Arterial Leg Ulcers

Peripheral Arterial Diseases and Wound Healing

Peripheral Arterial Disease, also known as PAD, is a rather common circulatory issue that is caused after the blood vessels get narrow and there is reduced blood flow to the limbs. The main cause of the peripheral arterial disease is atherosclerosis. In this condition, there is an excessive build-up of plaque on the walls of the arteries that carry blood to the legs and arms. Plaque is a clot of cholesterol and fat that blocks the arteries or narrows them after being stuck in the arteries. The blood flow due to the build-up of plaque in the arteries is affected and this situation can even lead to severe cases when there is not enough blood flow to meet the demand and tissues start to die, leading to the amputation of the leg or foot. Peripheral Arterial Diseases have a major connection with the wound healing process as well.

There is a minor difference between Peripheral Arterial Disease and Peripheral Vascular Disease. Peripheral Vascular Disease is a wider term that incorporates the damage to the blood vessels along with lymphatic vessels, and veins, while Peripheral Arterial Disease damages the arteries only. Some of the factors that can contribute to the development of peripheral arterial disease can include health issues such as high blood cholesterol levels, cardiac diseases, high blood pressure, and diabetes. Smoking is another major factor that can cause this disease in a person. The people of older age are also more prone to contracting the peripheral arterial disease because of their deteriorating health conditions. These factors also add to the slow wound healing process.
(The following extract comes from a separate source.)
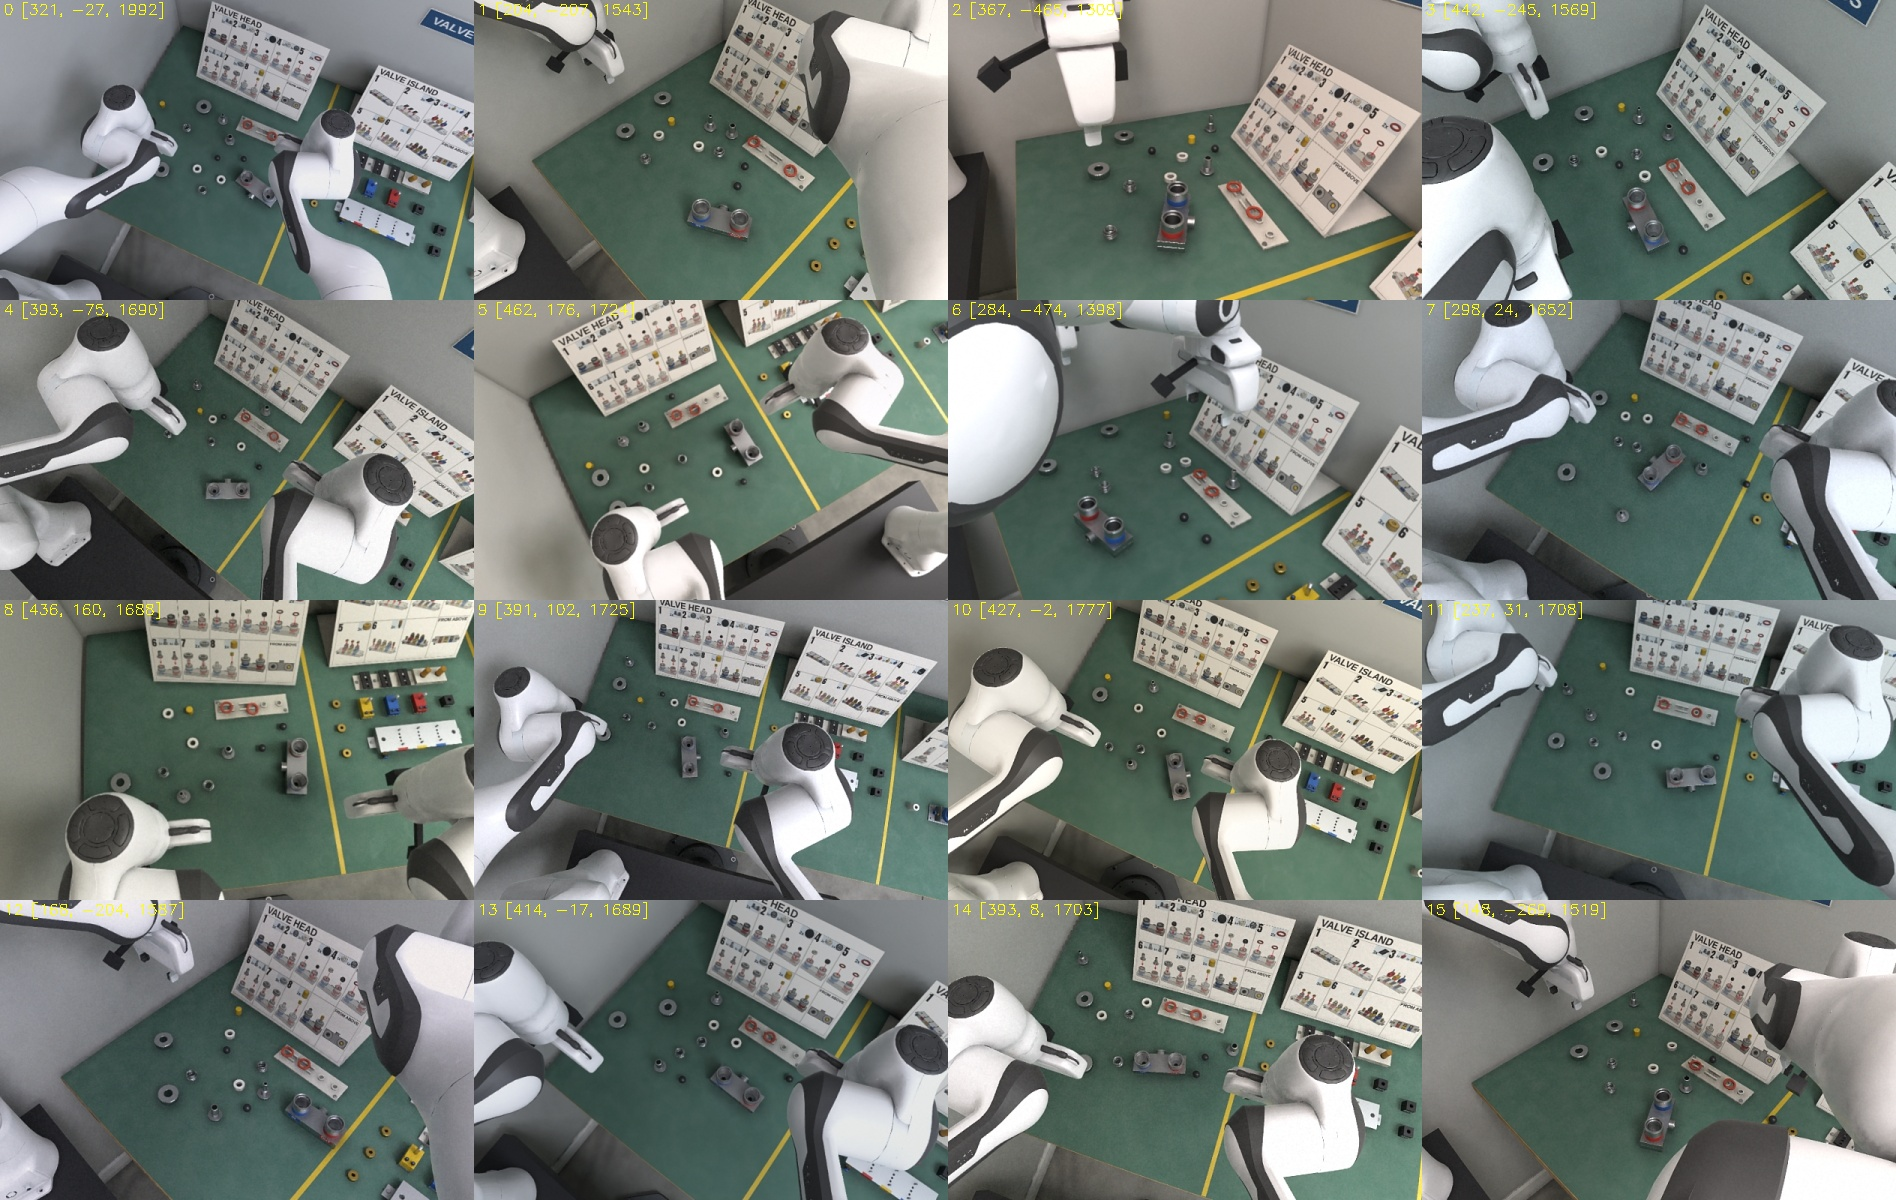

Almost half of the people who are suffering from Peripheral Arterial Disease are asymptomatic, however, for those people who do show symptoms, the symptoms of Peripheral Arterial Disease can include pale skin color, wounds or sores on the feet or legs, absent or weak pulses in the feet or legs, numbness, pain, or heaviness in the muscles of the legs. There is also poor nail growth in the patients of PAD and they usually complain of having lower temperature in one leg as compared to the other. People with PAD usually feel pain when they climb stairs or walk, and their wound healing process takes rather long to complete.

If you contract PAD, you are also more prone to getting other major health problems such as transient ischemic attack, and increased risk of heart attack, and stroke. The treatments for the peripheral arterial disease can depend on the way you live. Although there is no cure for this disease, changes in your lifestyle can help you mitigate the impacts of the disease and slow down its progression. Exercising on a daily basis, quitting smoking, following a healthy diet, limiting fat, and managing risk factors can prove to be highly beneficial in treating this disease and can also improve the wound healing process.

One of the major links that can be found while addressing peripheral arterial disease is the link between this disease and wound healing. As there is mitigated flow of nutrient-rich and oxygenated blood to the legs, PAD can have a serious impact on the wounds of the lower extremity and can lead to poor wound healing. A peripheral wound is when a wound or sore can’t get enough supply of blood and there is not sufficient circulation either, this condition has an impact on the ability of the body to heal wounds and can augment the risk of infection. Vascular wounds or vascular ulcers are more severe and take longer to heal and sometimes, they may not even heal properly, leading to severe infections and aggravated health conditions.

In order to treat arterial ulcers, restoration of blood circulation to the impacted area is important. The symptoms can also be reduced if the underlying causes are treated with antibiotics, however, it is not enough to cure the ulcer completely. Sometimes, surgery is also required to restore blood flow to organs and tissues other than the use of antibiotics. In most cases, arterial ulcers can heal within a couple of weeks but if a person has underlying health problems, the affected area does not heal, and there are chances that that area might even increase in size.